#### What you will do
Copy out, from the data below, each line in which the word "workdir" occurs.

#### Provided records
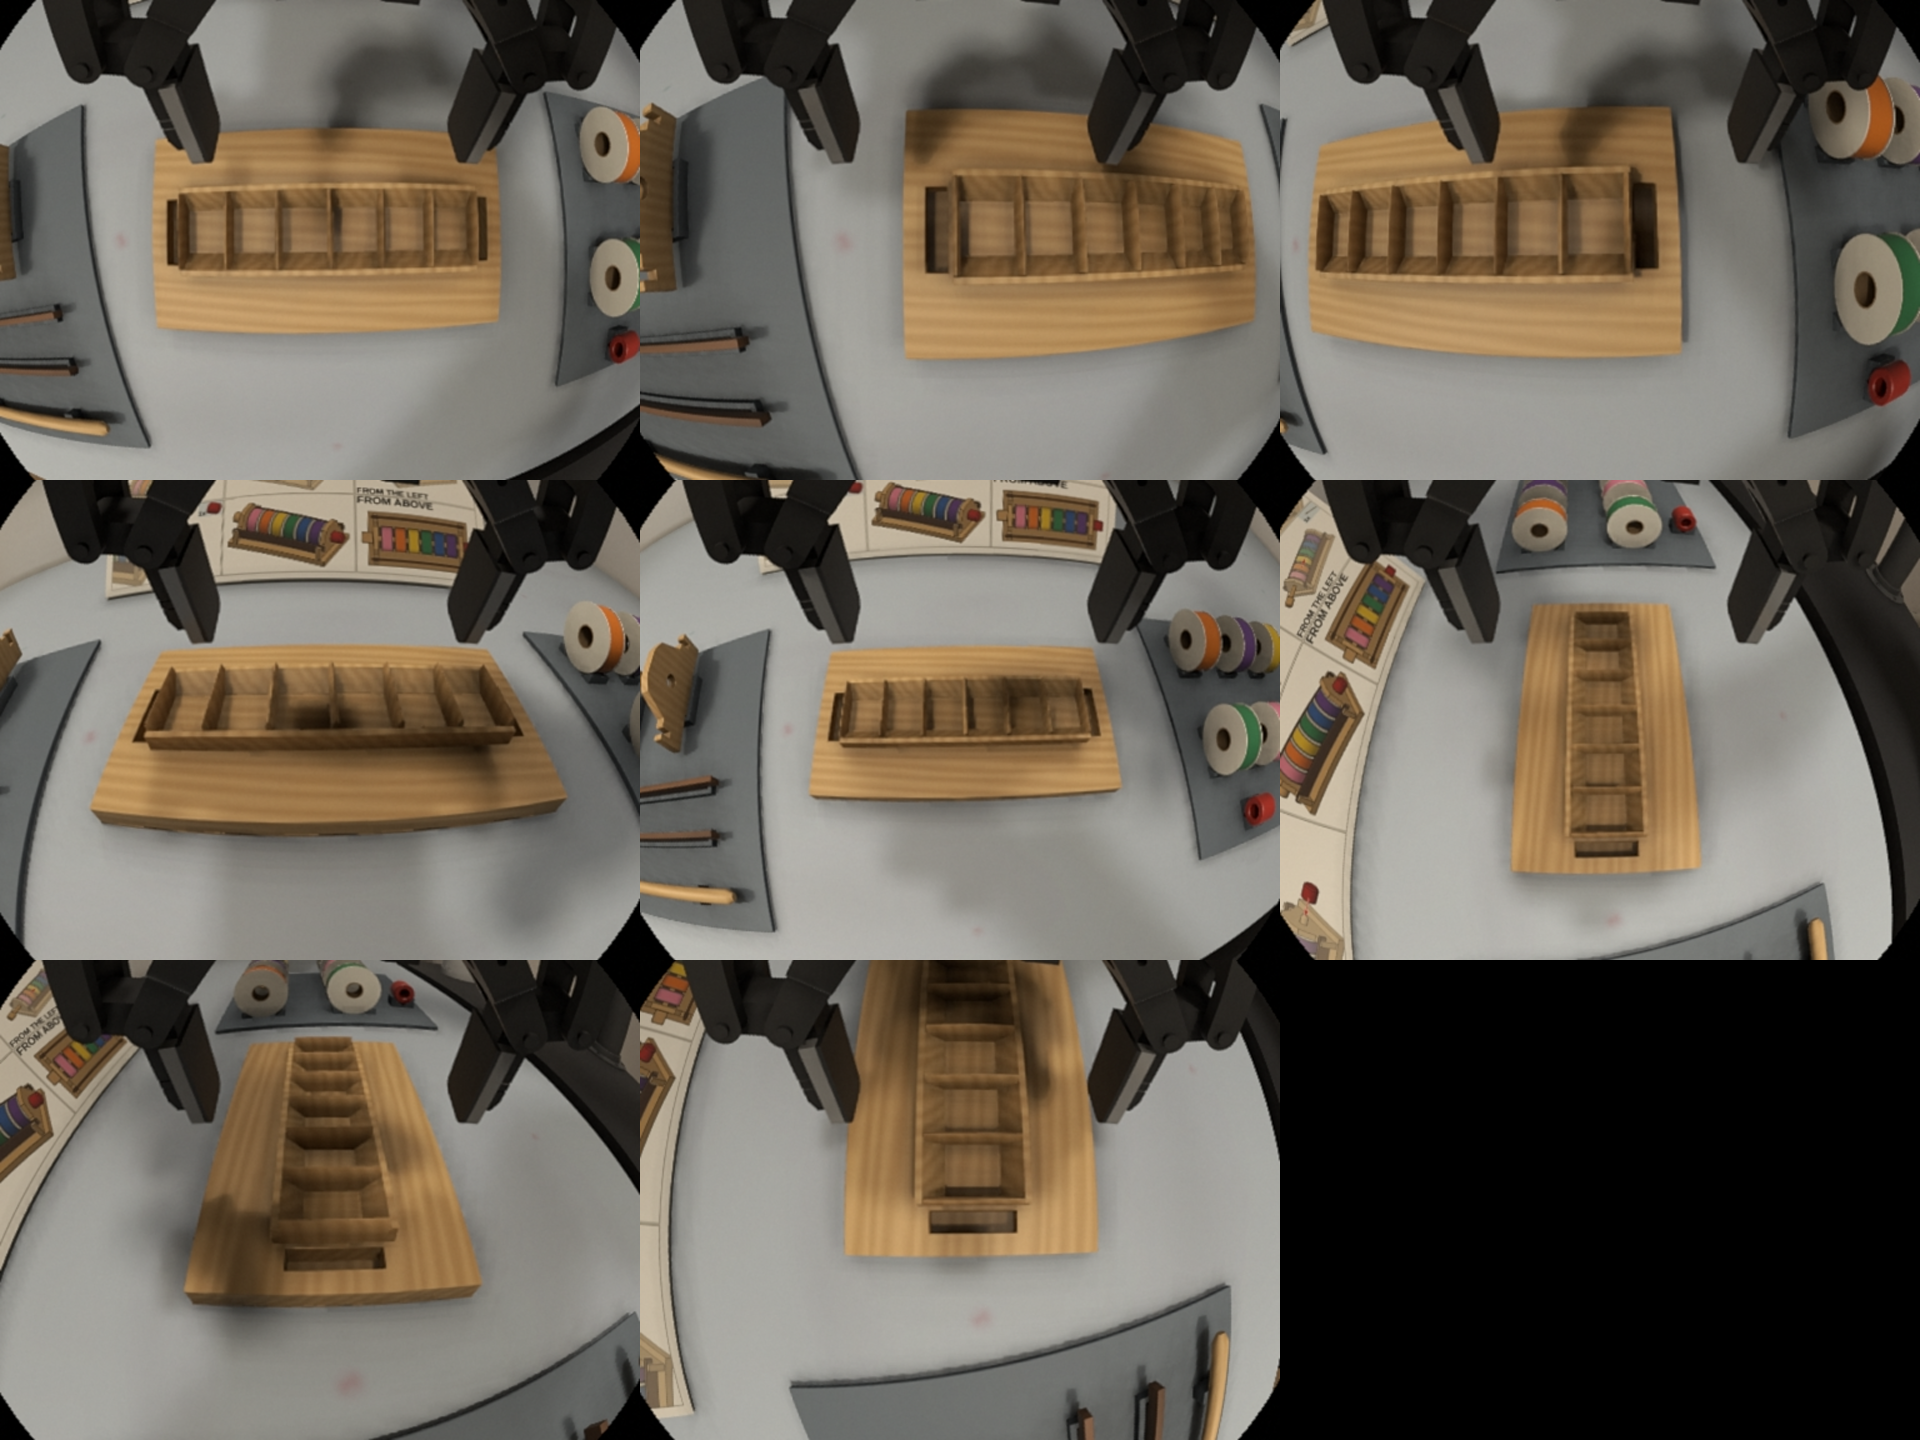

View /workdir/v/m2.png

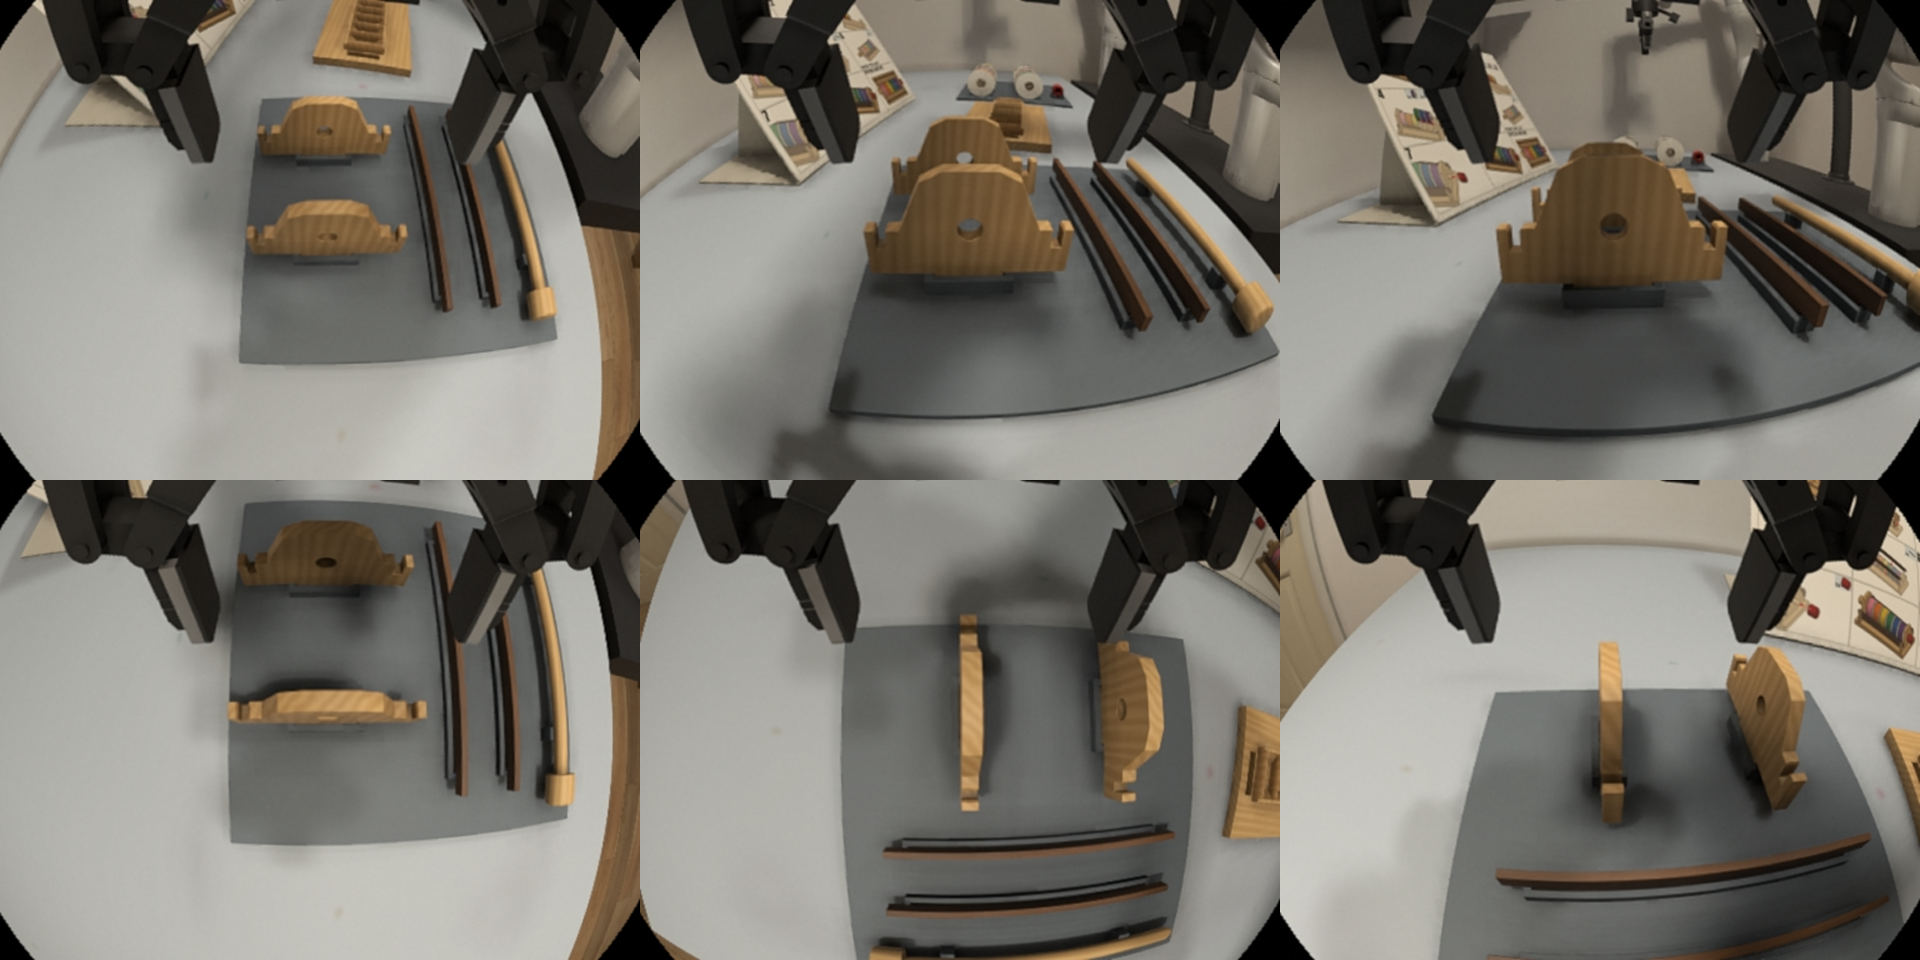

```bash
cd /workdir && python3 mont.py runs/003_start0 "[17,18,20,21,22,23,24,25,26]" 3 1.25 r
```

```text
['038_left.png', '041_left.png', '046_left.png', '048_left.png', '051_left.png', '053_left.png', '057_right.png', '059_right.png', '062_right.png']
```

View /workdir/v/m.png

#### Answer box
View /workdir/v/m2.png
cd /workdir && python3 mont.py runs/003_start0 "[17,18,20,21,22,23,24,25,26]" 3 1.25 r
View /workdir/v/m.png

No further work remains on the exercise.